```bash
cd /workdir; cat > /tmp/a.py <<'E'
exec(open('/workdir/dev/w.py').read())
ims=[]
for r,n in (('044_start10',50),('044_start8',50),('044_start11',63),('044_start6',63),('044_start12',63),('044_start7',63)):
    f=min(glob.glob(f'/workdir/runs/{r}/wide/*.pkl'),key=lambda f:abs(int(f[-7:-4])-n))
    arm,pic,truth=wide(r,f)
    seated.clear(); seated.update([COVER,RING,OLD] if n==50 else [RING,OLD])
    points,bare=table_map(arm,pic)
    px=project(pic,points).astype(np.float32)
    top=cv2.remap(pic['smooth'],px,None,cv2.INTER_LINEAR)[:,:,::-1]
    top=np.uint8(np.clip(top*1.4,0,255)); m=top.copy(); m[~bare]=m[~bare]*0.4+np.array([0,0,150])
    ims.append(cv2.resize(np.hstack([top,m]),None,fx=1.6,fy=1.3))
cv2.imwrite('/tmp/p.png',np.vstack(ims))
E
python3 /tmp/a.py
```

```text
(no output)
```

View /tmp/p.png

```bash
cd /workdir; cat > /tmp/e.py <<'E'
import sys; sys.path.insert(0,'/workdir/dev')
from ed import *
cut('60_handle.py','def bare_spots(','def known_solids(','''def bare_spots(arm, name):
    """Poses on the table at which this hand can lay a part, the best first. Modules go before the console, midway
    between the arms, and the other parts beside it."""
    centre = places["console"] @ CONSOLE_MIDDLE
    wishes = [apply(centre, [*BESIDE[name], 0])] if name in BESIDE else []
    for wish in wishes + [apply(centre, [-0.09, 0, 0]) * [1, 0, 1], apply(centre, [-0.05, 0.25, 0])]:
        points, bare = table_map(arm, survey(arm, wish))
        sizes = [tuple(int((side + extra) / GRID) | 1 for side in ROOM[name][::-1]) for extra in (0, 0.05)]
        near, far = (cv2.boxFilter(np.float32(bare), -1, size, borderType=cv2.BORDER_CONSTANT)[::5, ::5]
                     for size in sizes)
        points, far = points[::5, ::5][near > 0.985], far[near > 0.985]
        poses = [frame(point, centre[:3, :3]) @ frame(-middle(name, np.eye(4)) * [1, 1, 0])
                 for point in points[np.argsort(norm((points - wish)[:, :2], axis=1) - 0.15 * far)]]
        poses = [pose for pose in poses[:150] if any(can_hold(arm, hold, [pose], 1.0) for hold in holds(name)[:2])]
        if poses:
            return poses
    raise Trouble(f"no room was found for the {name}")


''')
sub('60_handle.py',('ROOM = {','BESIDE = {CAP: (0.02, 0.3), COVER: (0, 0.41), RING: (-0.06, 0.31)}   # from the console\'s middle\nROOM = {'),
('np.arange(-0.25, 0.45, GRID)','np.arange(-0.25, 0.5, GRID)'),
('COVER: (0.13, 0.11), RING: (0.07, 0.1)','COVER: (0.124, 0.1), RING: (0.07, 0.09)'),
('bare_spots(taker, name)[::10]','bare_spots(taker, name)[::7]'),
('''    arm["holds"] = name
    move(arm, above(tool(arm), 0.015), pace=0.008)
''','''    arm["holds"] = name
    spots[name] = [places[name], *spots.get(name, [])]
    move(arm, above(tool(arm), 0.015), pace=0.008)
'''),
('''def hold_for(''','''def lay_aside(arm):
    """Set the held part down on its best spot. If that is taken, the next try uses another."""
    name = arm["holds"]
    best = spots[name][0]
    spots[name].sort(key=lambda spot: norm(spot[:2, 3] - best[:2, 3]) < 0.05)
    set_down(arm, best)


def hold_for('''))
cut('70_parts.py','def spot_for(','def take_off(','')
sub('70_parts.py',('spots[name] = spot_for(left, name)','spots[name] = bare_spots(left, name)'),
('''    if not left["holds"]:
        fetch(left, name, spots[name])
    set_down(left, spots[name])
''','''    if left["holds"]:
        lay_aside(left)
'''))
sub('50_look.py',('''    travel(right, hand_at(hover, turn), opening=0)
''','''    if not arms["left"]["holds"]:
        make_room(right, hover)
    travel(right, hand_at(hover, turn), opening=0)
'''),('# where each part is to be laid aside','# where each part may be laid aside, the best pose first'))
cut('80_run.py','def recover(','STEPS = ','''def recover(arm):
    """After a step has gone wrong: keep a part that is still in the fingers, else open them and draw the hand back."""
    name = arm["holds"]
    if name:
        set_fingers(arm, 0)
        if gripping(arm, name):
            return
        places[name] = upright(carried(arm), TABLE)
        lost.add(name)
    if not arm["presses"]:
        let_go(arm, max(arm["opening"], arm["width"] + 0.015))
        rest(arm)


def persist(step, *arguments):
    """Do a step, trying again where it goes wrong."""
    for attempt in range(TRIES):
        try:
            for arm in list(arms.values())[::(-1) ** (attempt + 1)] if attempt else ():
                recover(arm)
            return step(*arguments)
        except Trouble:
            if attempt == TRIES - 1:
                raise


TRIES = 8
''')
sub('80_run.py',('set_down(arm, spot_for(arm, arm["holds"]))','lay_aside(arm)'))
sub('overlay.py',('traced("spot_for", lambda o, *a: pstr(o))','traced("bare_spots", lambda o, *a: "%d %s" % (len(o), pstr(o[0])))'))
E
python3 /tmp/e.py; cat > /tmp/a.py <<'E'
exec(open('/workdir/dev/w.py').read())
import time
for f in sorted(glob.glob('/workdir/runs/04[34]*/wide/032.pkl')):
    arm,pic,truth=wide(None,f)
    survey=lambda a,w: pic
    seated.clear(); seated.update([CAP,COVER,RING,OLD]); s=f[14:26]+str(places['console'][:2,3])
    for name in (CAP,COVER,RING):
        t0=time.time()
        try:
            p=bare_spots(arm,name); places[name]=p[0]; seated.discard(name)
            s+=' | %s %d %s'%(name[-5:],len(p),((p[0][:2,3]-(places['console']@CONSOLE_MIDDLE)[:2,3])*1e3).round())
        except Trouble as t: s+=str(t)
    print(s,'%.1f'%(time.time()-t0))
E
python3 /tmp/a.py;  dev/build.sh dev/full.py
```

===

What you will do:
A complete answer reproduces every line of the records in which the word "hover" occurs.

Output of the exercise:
sub('50_look.py',('''    travel(right, hand_at(hover, turn), opening=0)
        make_room(right, hover)
    travel(right, hand_at(hover, turn), opening=0)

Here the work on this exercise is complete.